Вокруг их второй громкой премьеры «Голый король» было много слухов, в том числе и слух, что под королем в спектакле подразумевался сам Хрущев. Но игравший эту роль Евстигнеев всегда это отрицал. К тому же в пьесе высмеивался не король, а его льстивое окружение.
Единственной пьесой, в которой действительно подразумевался Хрущев, была пьеса Зорина «Римская комедия», сочиненная под занавес «оттепели». Ее герои – император Рима и два писателя – негодяй по имени Сервилий и честный Дион, которого на вахтанговской сцене играл молодой Ульянов, а в БДТ – Юрский. Это была смешная, фельетонная пьеса про взаимоотношения власти и культуры. В БДТ постановку запретили, и это – единственный спектакль, запрещенный в БДТ за время руководства Товстоногова. Но вахтанговский спектакль в итоге выпустили, и ставил его Рубен Симонов. Учитывая, что Хрущева только что сняли (репетиции начались еще до его отставки), власти спектакль, вероятно, и разрешили только для того, чтобы нанести по бывшему лидеру вдогонку еще один удар.
Как ни странно, но партийные органы появление театра «Современник» встретили достаточно положительно – такое тоже было возможно только во времена «оттепели». И более того, они сочувствовали этому театру, помогали ему. Есть масса баек, которые лучше всех рассказывают, конечно, артисты «Современника», про начальников московских управлений культуры, которые любили этот театр и любили артистов. Во многом это заслуга Ефремова. При всей остроте своей социальной позиции и неприятии сталинизма он понимал, на какой земле живет, в какой стране существует, и мог находить взаимоотношения с властью. Если Ефремов был сильно не в духе, он мог послать куда угодно любого и, так сказать, возроптать. Но в то же время он хорошо понимал, до какого предела можно дойти.
«Современник» – это чудо, которое появилось именно в тот момент, когда можно было появиться.
Репертуар, естественно, согласовывался, но в 50-е годы это было почти формальностью, если сравнивать с брежневскими временами. При Брежневе театры месяцами ждали ответа Министерства культуры на любую пьесу. Это стало целой процедурой, ритуалом задушения всего нового и яркого.

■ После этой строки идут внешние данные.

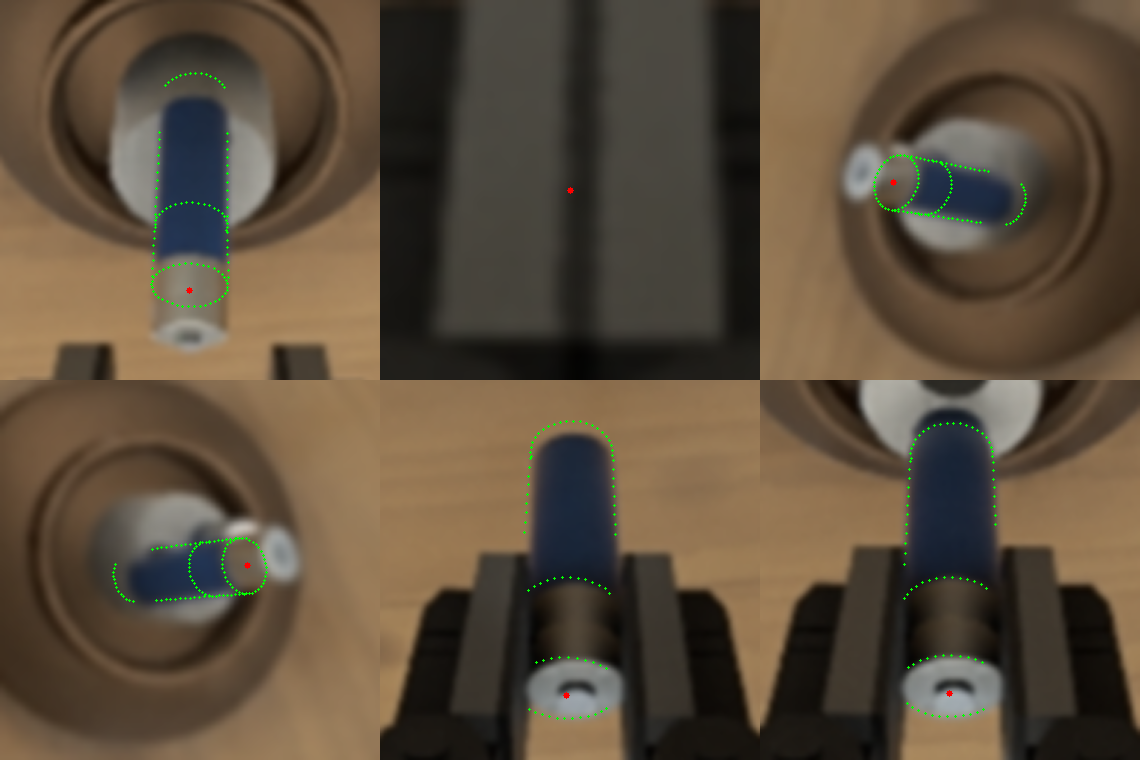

Тем не менее и в «Современнике» запрещали спектакли. Например, запретили пьесу Галича «Матросская тишина», запретили спектакль «Случай в Виши». Не удалось поставить и Солженицына.
«Моя приятельница Соловьева как-то замечательно сказала про Никиту Хрущева и про театр той поры, про жизнь той поры… Да, у нас сейчас то же самое… Она это приравняла к русской хоровой игре. У нас есть одна игра, очень странная: одна сторона пляшет, поет: „А мы просо сеяли, сеяли“, а вторая поет: „А мы просо вытопчем, вытопчем…“ При Никите это была любимая игра. То просо сеяли, то просо вытаптывали».
Каким же образом на театральной жизни отразились скандалы Хрущева с интеллигенцией? И почему ему под горячую руку не попадали театральные деятели?
Хрущев был все-таки человек непредсказуемый, импульсивный. Он совершал в какой-то степени и хулиганские поступки, поэтому его могло качнуть и в одну, и в другую сторону. Скорее всего театральная жизнь была не задета случайно. При Брежневе давление на культуру приняло черты монументального гниения и проработки.
Ефремов говорил, что сложнее всего было как раз не с Хрущевым. Тот был гневлив, но отходчив, мог орать – «на тебе паспорт» – и тут же сказать: «Ну ладно, давай работай…» Главным кошмаром были те, кто его слушал и торопился выслужиться, наброситься на людей, вызвавших недовольство Первого секретаря. К тому же Хрущева постоянно науськивали сталинисты, они присутствовали и в его окружении, и в различных творческих союзах.
«Современник» воспринимался консерваторами и важными театральными деятелями как вызов, как конкурент, которого надо уничтожить. Самое отрицательное отношение к «Современнику» было как раз в Художественном театре, чьим детищем он был. Но молодой театр был поддержан обществом. Он очень быстро утвердился как театр нового ансамбля актеров, показал новый стиль актерской игры, со временем и другие театры стали у него многое перенимать. А потом появились Эфрос, Любимов, Товстоногов. Их театры вскоре стали опорными театрами страны. Даже в брежневские годы закрыть их было невозможно. Это были островки, важные не только для театральной культуры страны, но для всего общества. И власть перед ними пасовала[26].
26
В главе использованы материалы выступления на радио «Эхо Москвы» Анатолия Смелянского, профессора, ректора Школы-студии при МХАТ, лауреата премии «Триумф», историка театра.